Au bout du fil, un jeune homme, qui s’est vu imposer de pratiquer des fellations par un oncle «admiré», de dix-huit ans son aîné. «Ce n’est pas de la sexualité, ce sont des viols d’enfant, c’est que dit le code pénal», insiste Alexandra. Puis : «Vous avez déjà pensé à déposer plainte ? Ce n’est pas une obligation, mais un droit. Vous êtes légitime à le faire, si vous le souhaitez.» Il arrive aussi que les écoutantes renvoient certaines victimes vers le service de tchat de la police. Ce dispositif facilite le dépôt de la plainte, qui peut soulager les victimes, leur permettre de laisser une trace, même si les faits sont parfois prescrits.

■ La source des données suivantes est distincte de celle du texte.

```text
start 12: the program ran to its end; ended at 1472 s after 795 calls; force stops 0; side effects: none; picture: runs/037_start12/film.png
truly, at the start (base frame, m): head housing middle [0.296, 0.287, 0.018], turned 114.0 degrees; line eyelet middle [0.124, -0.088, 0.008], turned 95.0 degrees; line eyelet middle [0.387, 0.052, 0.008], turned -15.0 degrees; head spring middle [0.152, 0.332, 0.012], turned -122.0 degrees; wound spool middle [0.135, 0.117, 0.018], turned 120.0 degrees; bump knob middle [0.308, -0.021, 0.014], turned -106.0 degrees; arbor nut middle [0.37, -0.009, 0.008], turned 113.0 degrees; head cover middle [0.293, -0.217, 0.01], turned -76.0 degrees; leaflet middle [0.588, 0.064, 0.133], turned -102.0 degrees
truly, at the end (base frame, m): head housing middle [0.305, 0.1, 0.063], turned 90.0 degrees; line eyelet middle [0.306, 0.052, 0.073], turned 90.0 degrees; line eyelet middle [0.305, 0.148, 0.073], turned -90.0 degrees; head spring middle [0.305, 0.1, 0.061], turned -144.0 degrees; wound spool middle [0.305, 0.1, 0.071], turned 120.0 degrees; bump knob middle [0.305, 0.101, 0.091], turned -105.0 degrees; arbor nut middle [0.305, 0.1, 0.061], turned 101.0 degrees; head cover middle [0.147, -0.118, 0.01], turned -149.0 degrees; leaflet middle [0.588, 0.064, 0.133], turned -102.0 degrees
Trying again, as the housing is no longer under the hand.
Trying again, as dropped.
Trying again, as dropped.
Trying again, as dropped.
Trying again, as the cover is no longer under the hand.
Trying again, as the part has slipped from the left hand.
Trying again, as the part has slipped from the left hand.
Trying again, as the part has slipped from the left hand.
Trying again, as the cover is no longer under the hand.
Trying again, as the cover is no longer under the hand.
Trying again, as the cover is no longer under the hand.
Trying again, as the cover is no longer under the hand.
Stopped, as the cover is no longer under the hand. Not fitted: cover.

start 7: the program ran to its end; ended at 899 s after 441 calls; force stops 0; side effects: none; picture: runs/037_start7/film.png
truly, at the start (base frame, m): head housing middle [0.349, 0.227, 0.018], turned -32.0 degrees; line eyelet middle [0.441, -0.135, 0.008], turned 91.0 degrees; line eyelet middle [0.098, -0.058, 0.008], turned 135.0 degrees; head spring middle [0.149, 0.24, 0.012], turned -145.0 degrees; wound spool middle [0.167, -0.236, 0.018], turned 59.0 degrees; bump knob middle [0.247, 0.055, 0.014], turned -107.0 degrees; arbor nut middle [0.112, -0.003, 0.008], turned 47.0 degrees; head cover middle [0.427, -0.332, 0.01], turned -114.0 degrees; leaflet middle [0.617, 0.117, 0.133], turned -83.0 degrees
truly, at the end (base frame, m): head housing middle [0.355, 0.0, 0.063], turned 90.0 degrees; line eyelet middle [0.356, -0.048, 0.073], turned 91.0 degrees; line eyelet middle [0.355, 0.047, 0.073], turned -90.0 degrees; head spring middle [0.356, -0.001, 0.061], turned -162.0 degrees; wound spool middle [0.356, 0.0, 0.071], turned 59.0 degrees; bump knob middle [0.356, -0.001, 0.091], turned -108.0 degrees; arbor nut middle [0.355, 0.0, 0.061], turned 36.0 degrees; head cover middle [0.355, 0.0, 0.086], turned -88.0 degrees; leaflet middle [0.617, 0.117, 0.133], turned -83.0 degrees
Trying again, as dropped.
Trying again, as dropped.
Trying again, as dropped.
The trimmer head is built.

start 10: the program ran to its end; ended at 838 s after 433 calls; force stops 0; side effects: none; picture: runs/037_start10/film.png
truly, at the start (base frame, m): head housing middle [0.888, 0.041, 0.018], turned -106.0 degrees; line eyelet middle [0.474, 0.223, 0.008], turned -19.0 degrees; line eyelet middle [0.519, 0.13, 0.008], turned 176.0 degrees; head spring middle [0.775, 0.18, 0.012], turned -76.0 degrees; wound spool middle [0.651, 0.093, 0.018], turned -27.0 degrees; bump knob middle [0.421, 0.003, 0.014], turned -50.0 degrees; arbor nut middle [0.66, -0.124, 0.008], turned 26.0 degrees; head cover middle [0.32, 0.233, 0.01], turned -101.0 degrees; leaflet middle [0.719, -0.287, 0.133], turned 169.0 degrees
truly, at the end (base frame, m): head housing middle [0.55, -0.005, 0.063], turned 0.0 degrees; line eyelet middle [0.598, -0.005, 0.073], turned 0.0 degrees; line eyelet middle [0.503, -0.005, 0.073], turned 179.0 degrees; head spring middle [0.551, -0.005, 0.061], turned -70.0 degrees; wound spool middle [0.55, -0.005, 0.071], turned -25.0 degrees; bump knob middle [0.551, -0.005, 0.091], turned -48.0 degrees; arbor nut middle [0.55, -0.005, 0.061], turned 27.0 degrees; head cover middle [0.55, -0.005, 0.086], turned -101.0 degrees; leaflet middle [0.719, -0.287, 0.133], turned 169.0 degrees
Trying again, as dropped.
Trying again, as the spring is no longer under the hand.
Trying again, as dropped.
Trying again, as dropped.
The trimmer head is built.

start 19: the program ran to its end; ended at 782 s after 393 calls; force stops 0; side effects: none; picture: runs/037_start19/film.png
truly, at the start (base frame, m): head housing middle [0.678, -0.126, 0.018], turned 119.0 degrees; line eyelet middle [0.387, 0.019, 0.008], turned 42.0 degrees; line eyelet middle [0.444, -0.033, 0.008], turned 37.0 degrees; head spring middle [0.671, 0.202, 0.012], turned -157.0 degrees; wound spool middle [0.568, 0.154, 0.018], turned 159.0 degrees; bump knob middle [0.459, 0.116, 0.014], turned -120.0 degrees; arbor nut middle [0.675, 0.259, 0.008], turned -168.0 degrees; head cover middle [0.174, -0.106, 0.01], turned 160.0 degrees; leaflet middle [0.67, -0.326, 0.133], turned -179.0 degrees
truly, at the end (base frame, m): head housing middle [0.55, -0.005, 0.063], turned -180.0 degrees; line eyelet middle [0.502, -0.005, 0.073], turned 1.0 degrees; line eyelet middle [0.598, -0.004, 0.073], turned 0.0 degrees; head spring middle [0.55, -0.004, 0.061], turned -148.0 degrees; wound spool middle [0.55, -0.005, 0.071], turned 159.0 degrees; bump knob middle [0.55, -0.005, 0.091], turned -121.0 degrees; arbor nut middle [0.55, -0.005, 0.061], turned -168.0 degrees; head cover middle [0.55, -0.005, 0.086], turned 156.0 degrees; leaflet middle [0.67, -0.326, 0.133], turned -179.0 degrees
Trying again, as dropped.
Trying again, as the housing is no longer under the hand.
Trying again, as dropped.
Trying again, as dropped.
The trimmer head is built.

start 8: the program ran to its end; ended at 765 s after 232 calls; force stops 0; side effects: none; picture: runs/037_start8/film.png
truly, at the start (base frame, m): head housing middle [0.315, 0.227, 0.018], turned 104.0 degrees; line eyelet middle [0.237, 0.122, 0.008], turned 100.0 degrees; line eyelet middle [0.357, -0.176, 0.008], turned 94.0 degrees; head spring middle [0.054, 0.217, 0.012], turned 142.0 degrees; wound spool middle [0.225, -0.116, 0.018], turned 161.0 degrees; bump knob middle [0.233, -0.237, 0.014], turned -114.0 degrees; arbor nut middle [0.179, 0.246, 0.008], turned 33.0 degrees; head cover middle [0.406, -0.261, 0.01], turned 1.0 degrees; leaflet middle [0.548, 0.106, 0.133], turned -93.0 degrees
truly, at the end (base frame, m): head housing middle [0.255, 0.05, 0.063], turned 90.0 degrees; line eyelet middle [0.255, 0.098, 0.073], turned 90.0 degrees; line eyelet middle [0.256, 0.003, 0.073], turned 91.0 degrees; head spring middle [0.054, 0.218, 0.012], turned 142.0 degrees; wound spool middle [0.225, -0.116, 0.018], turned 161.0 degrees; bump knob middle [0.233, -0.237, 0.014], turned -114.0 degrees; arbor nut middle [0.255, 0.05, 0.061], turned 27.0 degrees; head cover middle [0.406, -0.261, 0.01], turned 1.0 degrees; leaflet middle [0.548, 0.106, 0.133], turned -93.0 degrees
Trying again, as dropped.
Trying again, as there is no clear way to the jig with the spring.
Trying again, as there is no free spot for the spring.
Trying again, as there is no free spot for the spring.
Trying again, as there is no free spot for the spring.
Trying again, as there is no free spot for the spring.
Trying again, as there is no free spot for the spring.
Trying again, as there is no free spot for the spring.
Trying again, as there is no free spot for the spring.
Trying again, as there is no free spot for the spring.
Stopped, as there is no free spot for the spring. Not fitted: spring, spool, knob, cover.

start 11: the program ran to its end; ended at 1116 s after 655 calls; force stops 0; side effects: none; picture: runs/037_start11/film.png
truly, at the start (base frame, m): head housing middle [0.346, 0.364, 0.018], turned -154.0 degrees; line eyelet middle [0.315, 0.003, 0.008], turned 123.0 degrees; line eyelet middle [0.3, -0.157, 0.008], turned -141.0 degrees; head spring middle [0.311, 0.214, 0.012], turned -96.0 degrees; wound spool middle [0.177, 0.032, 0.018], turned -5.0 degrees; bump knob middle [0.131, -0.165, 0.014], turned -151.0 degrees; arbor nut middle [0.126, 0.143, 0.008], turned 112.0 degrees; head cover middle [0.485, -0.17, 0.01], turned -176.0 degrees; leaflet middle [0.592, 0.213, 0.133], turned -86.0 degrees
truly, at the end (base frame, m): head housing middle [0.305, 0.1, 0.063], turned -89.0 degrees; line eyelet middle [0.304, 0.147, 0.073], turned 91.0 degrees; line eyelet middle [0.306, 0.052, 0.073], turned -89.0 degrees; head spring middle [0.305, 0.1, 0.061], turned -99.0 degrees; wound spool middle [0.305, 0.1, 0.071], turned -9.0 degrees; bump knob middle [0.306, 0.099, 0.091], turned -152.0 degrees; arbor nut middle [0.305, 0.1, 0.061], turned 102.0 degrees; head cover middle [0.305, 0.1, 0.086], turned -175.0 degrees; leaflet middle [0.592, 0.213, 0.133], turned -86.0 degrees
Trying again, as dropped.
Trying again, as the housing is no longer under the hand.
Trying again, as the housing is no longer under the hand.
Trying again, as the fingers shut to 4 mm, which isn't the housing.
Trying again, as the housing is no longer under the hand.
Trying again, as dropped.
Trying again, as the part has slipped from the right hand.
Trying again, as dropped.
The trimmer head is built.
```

Inlassablement, les écoutantes de la plateforme rappellent à leurs interlocuteurs qu’un questionnaire est à leur disposition sur le site de la Ciivise, et qu’ils peuvent aussi, s’ils le souhaitent, demander à être reçus physiquement par les membres de la commission. On peut aussi leur proposer une assistance juridique, un soutien médical ou psychologique, une rencontre avec l’association la plus proche de chez eux… Et à chaque fois, un petit mot d’encouragement, un «Vous n’êtes pas seule, n’hésitez pas, tenez-nous au courant». Les préconisations de la commission sont attendues pour 2023. D’ici là, des réunions publiques sont prévues un peu partout en France pour entendre les victimes. Alexandra, Elsa et les autres, elles, n’ont pas fini de le répéter : «C’est important que la parole se libère. La parole, c’est le pouvoir. C’est comme ça qu’on fera avancer les choses.»